Khusus di Sumbar, safari Gemarikan dihadiri Direktur Pengolahan dan Bina Mutu, Trisna Ningsih. Pada kesempatan itu KKP menyerahkan 1.000 paket secara simbolis kepada perwakilan penerima dari 6 kabupaten/kota.

“Provinsi Sumatera Barat termasuk provinsi dengan angka prevalensi stunting yang cukup tinggi.
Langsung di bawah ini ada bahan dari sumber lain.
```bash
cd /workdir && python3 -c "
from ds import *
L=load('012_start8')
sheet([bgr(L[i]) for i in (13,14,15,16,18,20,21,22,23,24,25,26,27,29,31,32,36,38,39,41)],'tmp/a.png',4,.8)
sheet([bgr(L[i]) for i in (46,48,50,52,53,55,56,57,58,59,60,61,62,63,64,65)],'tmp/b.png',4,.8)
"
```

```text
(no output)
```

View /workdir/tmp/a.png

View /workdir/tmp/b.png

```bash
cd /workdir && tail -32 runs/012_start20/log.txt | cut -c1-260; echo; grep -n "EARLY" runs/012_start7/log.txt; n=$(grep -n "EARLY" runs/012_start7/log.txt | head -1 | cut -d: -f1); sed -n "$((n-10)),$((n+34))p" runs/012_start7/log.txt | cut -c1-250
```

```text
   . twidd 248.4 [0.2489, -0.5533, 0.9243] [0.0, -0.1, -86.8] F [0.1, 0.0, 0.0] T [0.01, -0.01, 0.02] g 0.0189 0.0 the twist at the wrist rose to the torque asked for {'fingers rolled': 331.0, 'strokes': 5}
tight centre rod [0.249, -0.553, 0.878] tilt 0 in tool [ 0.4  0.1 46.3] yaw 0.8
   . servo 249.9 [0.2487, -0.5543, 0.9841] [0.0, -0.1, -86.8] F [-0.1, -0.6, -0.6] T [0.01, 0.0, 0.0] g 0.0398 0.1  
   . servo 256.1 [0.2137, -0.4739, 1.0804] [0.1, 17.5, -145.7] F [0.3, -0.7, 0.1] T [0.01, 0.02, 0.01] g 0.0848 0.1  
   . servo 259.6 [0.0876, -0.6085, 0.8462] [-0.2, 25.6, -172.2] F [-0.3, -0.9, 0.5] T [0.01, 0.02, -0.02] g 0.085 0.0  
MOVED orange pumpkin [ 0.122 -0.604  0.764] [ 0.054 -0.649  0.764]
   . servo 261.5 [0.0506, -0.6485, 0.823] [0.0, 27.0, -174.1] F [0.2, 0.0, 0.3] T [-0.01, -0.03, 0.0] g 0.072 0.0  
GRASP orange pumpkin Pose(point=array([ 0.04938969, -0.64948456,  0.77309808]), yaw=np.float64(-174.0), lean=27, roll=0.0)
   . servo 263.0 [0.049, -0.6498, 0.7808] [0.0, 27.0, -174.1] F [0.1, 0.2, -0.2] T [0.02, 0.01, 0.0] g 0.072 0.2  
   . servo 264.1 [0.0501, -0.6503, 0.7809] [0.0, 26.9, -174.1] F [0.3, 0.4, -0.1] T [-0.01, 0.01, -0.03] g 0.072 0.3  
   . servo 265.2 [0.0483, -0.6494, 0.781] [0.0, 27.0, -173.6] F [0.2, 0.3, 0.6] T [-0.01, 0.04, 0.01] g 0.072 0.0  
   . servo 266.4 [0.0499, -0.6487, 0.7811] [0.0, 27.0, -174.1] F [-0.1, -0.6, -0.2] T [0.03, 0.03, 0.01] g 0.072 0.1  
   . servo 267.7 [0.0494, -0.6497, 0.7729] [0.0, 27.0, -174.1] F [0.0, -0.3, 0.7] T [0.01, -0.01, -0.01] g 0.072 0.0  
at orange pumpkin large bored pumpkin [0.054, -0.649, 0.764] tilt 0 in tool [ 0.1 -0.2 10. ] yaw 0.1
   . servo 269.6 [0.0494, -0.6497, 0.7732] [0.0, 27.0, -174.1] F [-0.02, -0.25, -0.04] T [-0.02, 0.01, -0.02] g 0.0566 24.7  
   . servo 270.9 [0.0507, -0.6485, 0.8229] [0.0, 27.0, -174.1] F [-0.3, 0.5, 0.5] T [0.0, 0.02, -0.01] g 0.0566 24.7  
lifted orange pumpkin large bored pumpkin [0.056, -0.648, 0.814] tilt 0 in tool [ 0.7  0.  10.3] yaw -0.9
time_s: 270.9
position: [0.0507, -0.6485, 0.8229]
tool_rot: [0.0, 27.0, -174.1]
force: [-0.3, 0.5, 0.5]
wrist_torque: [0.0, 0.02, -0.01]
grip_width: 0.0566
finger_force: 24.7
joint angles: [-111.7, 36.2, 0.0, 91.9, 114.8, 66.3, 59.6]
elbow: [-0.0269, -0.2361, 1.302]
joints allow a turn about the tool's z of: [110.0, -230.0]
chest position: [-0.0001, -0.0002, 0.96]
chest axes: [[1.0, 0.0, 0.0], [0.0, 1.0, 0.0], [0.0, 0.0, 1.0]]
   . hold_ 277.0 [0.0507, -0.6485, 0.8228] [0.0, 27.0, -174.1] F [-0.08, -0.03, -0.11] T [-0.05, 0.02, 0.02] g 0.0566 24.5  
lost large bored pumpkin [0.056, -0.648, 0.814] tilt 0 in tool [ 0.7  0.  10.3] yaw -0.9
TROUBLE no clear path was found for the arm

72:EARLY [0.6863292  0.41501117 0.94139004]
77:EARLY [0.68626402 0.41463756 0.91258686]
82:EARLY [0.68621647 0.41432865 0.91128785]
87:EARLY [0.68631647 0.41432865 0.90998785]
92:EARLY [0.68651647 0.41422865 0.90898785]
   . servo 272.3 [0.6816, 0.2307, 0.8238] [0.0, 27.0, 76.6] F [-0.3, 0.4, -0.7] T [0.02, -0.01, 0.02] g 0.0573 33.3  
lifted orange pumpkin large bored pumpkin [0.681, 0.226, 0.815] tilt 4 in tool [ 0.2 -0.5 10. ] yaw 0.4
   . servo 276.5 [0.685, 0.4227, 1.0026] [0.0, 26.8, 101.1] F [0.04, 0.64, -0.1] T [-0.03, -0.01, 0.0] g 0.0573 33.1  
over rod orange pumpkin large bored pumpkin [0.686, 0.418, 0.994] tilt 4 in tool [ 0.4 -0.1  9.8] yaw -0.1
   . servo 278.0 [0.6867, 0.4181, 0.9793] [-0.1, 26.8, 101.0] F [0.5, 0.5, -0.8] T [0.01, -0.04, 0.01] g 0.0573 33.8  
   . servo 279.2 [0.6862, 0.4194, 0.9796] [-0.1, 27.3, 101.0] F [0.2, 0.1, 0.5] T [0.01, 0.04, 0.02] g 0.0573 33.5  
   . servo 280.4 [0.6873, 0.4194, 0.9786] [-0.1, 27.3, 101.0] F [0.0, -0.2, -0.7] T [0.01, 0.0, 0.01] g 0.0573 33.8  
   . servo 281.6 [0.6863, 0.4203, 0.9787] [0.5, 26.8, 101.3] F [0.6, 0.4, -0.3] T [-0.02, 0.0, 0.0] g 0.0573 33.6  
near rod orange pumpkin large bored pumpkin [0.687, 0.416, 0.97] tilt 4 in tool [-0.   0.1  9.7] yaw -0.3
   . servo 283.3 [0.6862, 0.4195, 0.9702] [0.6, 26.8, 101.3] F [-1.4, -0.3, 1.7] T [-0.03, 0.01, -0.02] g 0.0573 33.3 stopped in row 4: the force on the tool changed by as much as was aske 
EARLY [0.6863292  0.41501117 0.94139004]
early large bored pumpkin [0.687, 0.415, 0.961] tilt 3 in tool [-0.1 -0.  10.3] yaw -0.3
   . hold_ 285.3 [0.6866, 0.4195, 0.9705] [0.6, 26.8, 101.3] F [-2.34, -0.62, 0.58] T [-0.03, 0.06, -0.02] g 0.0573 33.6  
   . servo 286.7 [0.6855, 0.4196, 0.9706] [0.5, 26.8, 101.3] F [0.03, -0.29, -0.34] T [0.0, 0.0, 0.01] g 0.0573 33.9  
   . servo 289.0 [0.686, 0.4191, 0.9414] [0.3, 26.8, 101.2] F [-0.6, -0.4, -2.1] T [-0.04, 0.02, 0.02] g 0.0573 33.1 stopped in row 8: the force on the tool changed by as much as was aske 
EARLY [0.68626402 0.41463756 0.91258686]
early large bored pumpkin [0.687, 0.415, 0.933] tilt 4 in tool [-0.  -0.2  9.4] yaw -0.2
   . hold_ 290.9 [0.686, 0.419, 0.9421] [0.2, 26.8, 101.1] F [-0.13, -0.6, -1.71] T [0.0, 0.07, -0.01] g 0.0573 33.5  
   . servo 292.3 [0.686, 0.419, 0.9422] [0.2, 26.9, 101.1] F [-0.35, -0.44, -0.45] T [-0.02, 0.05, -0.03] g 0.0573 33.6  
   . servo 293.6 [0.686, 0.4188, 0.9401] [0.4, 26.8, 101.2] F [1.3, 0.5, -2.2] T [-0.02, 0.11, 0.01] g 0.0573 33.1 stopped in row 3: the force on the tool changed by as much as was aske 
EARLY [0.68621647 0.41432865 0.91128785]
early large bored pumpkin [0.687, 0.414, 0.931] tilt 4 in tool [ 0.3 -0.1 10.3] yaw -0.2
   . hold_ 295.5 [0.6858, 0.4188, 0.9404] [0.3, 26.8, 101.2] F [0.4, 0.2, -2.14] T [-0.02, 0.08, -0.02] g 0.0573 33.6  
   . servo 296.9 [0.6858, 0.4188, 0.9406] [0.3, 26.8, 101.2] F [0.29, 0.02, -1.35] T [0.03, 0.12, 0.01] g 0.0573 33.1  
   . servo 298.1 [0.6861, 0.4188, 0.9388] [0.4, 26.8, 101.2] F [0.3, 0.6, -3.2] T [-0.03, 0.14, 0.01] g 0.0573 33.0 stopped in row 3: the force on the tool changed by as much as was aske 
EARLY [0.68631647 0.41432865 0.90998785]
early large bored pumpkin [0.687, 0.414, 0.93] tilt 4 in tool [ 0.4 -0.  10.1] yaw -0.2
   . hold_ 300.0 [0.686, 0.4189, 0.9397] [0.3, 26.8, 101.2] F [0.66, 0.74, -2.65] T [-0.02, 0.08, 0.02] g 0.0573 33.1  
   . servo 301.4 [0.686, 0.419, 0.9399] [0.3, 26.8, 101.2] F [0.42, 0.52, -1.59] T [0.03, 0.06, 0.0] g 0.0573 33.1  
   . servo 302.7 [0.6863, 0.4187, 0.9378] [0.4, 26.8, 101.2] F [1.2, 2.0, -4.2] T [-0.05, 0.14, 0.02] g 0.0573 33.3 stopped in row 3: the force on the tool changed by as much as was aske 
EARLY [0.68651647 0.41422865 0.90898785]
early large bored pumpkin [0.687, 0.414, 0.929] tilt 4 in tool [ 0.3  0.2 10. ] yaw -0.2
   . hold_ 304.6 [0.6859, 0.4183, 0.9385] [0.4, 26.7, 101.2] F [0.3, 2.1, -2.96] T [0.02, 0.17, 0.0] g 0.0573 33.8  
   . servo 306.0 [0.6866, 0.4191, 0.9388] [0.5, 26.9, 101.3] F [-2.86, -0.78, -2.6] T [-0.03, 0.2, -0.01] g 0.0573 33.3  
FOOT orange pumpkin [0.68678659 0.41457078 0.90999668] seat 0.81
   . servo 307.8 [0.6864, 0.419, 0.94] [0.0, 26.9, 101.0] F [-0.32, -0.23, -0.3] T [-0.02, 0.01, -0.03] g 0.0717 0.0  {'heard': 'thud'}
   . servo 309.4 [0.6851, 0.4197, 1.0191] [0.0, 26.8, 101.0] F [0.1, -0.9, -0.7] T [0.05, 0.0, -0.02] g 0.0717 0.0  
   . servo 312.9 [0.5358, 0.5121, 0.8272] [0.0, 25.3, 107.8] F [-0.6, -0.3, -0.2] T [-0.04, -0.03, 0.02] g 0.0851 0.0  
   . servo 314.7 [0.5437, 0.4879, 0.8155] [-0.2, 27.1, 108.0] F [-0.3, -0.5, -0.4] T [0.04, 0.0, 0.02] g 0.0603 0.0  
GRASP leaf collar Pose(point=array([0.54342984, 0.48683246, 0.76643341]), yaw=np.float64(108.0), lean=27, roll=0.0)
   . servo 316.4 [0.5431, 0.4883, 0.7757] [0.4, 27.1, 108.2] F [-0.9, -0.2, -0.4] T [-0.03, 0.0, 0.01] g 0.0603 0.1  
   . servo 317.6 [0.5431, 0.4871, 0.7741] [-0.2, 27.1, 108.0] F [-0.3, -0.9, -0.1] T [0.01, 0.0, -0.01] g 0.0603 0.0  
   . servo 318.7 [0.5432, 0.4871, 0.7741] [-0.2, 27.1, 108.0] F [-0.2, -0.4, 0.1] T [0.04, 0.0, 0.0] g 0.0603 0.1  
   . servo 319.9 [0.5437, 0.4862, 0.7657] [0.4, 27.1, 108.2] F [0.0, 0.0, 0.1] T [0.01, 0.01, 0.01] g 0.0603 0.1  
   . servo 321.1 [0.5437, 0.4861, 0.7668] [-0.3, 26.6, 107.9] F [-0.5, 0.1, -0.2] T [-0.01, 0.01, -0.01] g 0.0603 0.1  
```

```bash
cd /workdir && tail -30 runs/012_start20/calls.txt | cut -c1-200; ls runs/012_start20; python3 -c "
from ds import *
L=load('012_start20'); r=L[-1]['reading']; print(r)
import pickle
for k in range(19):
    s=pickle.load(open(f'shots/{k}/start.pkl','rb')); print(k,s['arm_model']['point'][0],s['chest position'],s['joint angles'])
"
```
Hal ini menyebabkan sejumlah kabupaten/kota menjadi lokasi fokus intervensi penurunan stunting terintegrasi pada tahun 2020, yaitu Pasaman, Pasaman Barat, Kabupaten Solok, Kabupaten Limapuluh Kota Kota, Pesisir Selatan, Sijunjung, Padangpariaman, Agam, dan Kota Padang,” terang Trisna Ningsih.

Rencananya, paket Gemarikan akan didistribusikan kepada masyarakat di 11 kabupaten/kota yaitu Kota Padang, Kabupaten Pesisir Selatan, Kabupaten Solok, Kabupaten Solok Selatan, Kota Solok, Kabupaten Sijunjung, Kota Sawahlunto, Kabupaten Dharmasraya, Kabupaten Tanahdatar, Kota Padangpanjang, dan Kabupaten Padangpariaman.

Paket tersebut berisi 1.364 ton ikan/olahan ikan diantaranya ikan tuna beku, rendang tuna, abon tuna, bakso ikan dan pempek. Trisna Ningsih menyebut, program Gemarikan ini tak hanya bermanfaat bagi penerima melainkan juga membantu penyerapan produksi dan menjaga keberlanjutan pelaku usaha dan UMKM setempat.

“Tuna dipilih karena Sumbar merupakan salah satu sentra penghasil ikan tuna dan memiliki kandungan protein yang tinggi. Sebagai gambaran, dalam 100 gr ikan tuna mengandung protein 23,4 gr, lebih tinggi dibandingkan ikan kembung (21,4 gr), ikan kakap (20,5 gr), bahkan ikan salmon (19,9 gr),” jelas Trisna.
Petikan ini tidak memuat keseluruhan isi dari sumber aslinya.